Re: Why could GEQO produce plans with lower costs than the standard_join_search?

On May 23, 2019, at 10:43 AM, Tom Lane <tgl(at)sss(dot)pgh(dot)pa(dot)us> wrote:
> Donald Dong <xdong(at)csumb(dot)edu> writes:
>> On May 23, 2019, at 9:02 AM, Tom Lane <tgl(at)sss(dot)pgh(dot)pa(dot)us> wrote:
>>> (2) the paths you show do not correspond to the finally selected
>>> plans --- they aren't even the same shape. (The Gathers are in
>>> different places, to start with.) I'm not sure where you were
>>> capturing the path data, but it looks like you missed top-level
>>> parallel-aggregation planning, and that managed to find some
>>> plans that were marginally cheaper than the ones you captured.
>>> Keep in mind that GEQO only considers join planning, not
>>> grouping/aggregation.
>
>> By looking at the captured costs, I thought GEQO found a better join
>> order than the standard_join_search. However, the final plan using
>> the join order produced by GEQO turns out to be more expansive. Would
>> that imply if GEQO sees a join order which is identical to the one
>> produced by standard_join_search, it will discard it since the
>> cheapest_total_path has a higher cost, though the final plan may be
>> cheaper?
>
> I suspect what's really going on is that you're looking at the wrong
> paths. The planner remembers more paths for each rel than just the
> cheapest-total-cost one, the reason being that total cost is not the
> only figure of merit. The plan that is winning in the end, it looks
> like, is parallelized aggregation on top of a non-parallel join plan,
> but the cheapest_total_path uses up the opportunity for a Gather on
> a parallelized scan/join.

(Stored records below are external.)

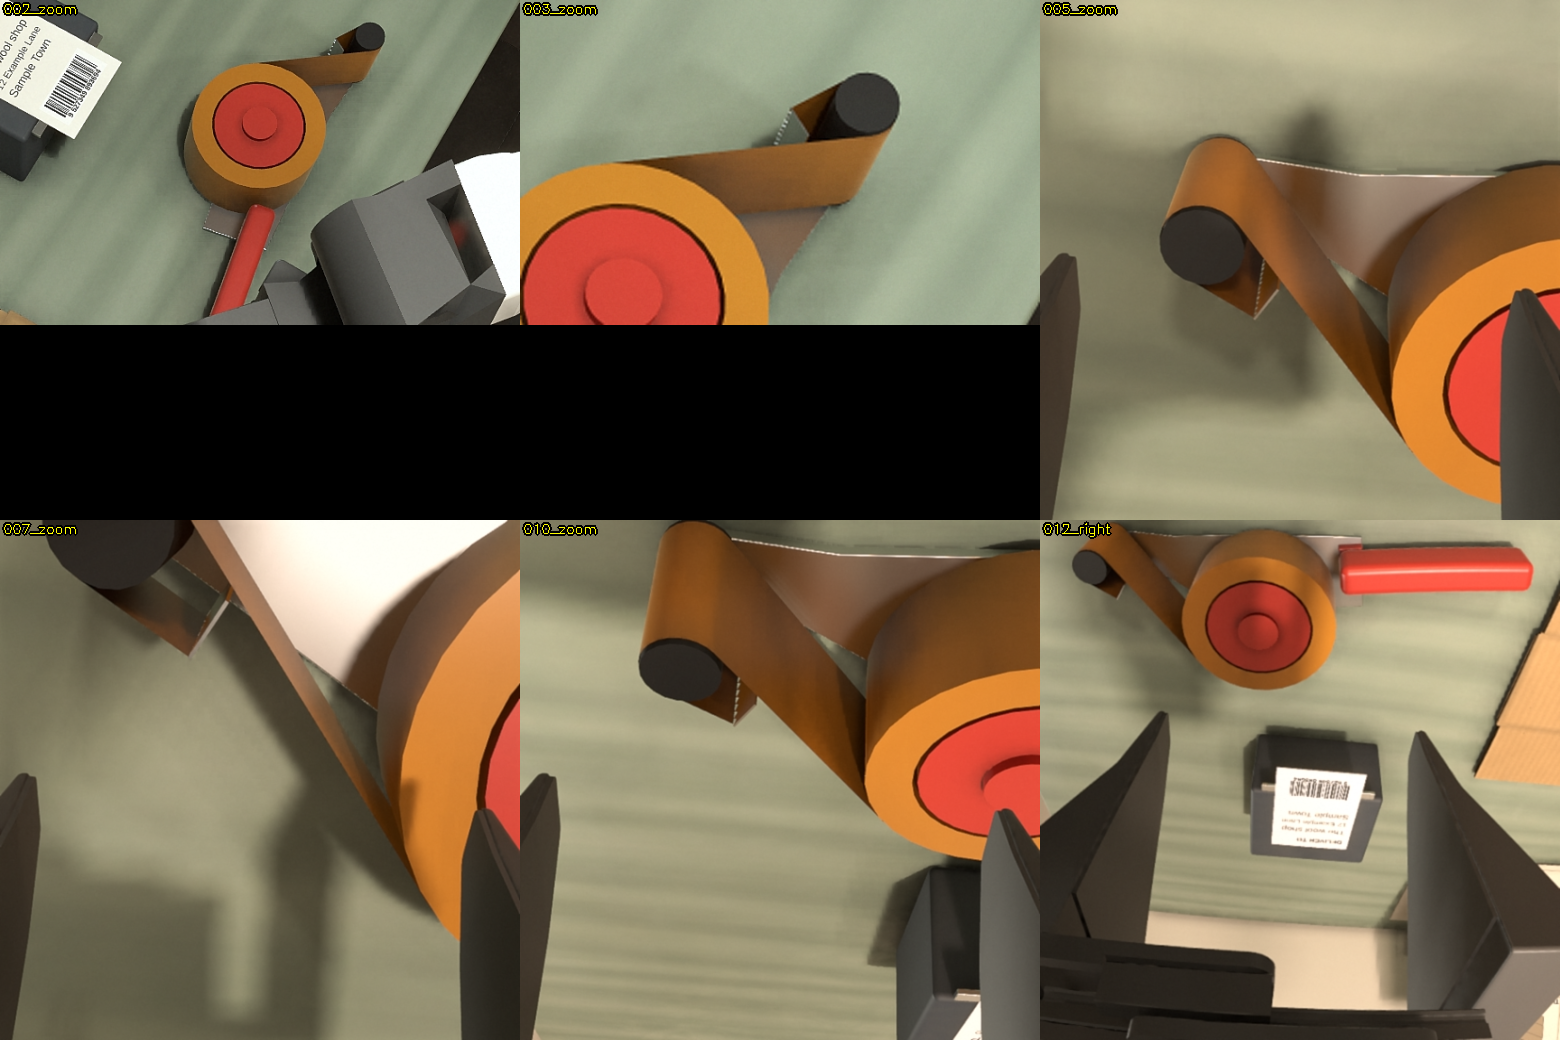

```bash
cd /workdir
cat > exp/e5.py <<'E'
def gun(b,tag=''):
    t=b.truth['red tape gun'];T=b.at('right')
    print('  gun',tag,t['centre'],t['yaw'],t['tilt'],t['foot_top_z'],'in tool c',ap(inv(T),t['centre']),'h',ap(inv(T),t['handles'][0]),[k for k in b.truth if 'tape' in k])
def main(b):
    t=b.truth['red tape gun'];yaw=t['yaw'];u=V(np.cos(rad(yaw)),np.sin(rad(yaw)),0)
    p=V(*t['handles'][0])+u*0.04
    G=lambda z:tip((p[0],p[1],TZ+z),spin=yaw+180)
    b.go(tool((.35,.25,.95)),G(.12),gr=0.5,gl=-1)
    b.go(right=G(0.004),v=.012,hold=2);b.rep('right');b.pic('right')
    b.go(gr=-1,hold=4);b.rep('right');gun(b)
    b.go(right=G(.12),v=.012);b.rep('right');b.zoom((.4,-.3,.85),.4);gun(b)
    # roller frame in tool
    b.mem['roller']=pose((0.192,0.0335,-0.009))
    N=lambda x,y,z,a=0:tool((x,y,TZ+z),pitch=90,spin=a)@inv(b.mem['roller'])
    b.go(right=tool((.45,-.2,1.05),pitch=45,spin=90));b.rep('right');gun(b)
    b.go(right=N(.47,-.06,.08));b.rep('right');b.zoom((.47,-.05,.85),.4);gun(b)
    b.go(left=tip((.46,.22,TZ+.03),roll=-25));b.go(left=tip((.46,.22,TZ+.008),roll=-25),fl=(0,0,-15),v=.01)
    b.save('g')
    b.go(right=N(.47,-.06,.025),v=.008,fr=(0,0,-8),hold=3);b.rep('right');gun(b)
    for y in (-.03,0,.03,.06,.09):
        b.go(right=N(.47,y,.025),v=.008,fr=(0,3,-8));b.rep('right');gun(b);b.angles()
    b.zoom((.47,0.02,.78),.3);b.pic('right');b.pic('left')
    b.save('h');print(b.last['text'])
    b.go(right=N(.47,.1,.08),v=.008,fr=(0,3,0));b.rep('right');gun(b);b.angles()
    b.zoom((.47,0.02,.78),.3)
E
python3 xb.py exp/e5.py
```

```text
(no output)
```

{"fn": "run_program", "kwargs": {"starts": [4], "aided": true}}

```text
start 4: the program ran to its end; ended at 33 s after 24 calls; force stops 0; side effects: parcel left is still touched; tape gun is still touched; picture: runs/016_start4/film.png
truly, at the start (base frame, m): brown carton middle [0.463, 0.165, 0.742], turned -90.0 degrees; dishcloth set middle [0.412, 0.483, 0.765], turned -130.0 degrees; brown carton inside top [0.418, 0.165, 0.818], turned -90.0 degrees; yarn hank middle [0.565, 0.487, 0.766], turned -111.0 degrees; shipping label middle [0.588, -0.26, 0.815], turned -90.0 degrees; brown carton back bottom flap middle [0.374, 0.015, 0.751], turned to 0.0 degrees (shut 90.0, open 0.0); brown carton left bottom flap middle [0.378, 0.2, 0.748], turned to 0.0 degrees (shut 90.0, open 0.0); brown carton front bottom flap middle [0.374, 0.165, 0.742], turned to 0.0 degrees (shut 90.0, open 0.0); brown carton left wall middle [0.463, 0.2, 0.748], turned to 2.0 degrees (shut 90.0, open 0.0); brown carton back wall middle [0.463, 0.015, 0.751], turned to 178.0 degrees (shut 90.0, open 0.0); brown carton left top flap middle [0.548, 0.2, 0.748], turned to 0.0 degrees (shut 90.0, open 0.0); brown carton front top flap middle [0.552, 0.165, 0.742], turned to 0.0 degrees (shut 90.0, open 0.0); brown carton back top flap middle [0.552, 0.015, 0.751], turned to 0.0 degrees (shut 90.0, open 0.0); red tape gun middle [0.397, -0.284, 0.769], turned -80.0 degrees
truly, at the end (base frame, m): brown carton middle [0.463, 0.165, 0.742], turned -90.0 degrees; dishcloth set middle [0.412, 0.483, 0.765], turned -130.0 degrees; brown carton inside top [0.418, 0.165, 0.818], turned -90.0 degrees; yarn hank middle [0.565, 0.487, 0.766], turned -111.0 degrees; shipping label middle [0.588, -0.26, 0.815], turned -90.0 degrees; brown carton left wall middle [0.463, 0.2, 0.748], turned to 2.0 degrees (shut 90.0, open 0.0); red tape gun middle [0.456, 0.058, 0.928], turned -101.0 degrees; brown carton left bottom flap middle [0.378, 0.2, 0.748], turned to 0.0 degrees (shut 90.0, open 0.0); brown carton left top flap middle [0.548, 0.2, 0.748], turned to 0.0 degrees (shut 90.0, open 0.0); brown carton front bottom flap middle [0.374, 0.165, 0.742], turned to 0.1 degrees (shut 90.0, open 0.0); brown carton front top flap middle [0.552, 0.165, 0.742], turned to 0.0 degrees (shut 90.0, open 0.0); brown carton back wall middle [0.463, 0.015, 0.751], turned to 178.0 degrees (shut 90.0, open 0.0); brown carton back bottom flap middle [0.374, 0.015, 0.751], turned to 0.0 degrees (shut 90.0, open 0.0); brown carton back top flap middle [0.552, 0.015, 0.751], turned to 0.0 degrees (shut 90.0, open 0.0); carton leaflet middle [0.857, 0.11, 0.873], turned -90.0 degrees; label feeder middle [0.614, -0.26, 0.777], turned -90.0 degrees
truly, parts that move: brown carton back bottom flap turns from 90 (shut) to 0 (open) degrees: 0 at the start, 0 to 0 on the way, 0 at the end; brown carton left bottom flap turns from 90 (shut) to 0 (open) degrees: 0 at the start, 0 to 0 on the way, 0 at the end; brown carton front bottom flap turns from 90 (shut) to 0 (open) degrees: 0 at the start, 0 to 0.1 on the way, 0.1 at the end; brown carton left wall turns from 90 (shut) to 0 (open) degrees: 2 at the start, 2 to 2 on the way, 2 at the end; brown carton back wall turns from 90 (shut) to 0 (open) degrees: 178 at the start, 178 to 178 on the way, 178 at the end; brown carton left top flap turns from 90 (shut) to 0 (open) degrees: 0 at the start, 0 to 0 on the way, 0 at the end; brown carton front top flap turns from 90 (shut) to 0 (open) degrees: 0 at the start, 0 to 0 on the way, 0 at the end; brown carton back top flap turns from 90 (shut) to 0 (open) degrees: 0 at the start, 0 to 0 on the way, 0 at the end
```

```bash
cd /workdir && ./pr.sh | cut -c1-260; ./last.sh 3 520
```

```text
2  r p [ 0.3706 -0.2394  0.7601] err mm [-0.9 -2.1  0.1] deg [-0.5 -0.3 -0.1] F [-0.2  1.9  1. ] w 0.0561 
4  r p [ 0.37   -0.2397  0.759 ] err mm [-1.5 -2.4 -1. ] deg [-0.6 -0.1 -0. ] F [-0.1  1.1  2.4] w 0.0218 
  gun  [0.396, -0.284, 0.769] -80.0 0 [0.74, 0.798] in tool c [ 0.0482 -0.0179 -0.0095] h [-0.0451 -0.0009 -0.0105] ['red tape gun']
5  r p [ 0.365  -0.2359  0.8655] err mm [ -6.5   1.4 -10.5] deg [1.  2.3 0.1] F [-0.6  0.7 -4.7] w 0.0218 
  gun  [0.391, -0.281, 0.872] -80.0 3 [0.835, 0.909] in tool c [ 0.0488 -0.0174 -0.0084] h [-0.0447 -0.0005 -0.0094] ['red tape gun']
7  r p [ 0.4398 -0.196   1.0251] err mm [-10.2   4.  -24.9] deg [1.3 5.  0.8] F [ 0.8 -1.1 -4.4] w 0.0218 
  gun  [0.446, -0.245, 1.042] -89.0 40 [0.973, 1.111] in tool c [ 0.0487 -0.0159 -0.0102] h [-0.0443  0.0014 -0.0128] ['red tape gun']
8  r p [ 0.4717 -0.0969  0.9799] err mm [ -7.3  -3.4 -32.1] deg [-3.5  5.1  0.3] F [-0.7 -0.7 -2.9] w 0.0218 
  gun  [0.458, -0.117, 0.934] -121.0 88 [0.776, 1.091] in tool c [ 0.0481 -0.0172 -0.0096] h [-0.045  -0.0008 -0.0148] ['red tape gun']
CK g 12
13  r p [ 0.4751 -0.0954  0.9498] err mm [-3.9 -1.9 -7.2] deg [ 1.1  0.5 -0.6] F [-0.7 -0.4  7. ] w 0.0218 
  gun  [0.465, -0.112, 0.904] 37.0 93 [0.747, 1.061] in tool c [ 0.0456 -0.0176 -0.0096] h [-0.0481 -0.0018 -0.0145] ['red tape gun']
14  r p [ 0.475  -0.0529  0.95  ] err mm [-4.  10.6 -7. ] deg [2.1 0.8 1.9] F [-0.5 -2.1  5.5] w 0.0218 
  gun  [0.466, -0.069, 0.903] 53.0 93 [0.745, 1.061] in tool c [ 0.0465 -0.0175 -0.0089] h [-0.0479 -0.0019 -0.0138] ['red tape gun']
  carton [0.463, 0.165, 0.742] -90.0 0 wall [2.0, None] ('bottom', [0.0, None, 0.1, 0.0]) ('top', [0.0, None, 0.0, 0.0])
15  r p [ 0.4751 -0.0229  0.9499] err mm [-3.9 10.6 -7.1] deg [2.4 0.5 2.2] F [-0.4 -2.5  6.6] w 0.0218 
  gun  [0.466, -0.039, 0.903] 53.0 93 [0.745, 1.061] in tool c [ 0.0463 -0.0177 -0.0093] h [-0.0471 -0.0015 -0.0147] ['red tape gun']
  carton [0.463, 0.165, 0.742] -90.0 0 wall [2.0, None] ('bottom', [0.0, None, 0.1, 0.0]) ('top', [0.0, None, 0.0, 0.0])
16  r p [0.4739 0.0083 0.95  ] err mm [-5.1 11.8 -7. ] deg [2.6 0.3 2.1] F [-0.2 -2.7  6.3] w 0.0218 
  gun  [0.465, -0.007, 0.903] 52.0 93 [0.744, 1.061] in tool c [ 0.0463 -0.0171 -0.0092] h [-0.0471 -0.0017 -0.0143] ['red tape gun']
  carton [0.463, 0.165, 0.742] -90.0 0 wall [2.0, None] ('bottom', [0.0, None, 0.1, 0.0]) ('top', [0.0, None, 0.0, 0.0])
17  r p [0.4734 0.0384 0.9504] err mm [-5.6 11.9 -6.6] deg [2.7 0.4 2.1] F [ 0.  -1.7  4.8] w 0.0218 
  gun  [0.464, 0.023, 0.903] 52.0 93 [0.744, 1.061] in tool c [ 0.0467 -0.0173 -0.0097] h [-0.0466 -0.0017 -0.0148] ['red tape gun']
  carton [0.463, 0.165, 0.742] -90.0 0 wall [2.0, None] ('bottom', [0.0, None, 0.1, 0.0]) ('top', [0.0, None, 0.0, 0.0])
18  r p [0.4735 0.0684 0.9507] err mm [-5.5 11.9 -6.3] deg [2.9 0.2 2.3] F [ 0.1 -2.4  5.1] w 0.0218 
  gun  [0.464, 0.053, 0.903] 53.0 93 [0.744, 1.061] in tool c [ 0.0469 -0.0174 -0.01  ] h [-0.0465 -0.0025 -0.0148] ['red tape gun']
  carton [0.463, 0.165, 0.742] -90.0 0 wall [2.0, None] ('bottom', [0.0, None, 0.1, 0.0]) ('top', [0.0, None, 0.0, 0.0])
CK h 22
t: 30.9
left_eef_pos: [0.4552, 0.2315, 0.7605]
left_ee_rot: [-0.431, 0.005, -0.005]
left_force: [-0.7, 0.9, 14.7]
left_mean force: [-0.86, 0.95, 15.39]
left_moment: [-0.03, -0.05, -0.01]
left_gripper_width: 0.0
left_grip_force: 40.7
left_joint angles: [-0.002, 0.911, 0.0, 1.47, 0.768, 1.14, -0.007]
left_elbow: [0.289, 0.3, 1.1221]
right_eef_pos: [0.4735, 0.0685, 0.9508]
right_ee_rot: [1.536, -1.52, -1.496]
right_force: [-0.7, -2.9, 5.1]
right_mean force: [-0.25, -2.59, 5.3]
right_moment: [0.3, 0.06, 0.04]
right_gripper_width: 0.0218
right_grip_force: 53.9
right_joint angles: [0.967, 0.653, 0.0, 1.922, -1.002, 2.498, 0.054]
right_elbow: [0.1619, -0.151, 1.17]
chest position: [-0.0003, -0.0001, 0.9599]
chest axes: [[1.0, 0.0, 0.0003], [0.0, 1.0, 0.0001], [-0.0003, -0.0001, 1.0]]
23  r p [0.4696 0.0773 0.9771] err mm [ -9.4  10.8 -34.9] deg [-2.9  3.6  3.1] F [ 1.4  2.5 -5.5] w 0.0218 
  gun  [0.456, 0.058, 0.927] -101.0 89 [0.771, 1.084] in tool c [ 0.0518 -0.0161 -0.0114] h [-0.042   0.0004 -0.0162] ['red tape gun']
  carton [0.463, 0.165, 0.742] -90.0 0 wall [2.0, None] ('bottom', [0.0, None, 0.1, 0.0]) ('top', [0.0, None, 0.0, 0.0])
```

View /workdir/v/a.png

If we were just doing a scan/join and
> no aggregation, that path would have been the basis for the final
> plan, but it's evidently not being chosen here; the planner is going
> to some other scan/join path that is not parallelized.

Seems the paths in the final rel (path list, cheapest parameterized
paths, cheapest startup path, and cheapest total path) are the same
identical path for this particular query (JOB/1a.sql). Am I missing
anything?

Since the total cost of the cheapest-total-path is what GEQO is
currently using to evaluate the fitness (minimizing), I'm expecting
the cheapest-total-cost to measure how good is a join order. So a
join order from standard_join_search, with higher
cheapest-total-cost, ends up to be better is pretty surprising to me.

Perhaps the cheapest-total-cost should not be the best/only choice
for fitness?

Regards,
Donald Dong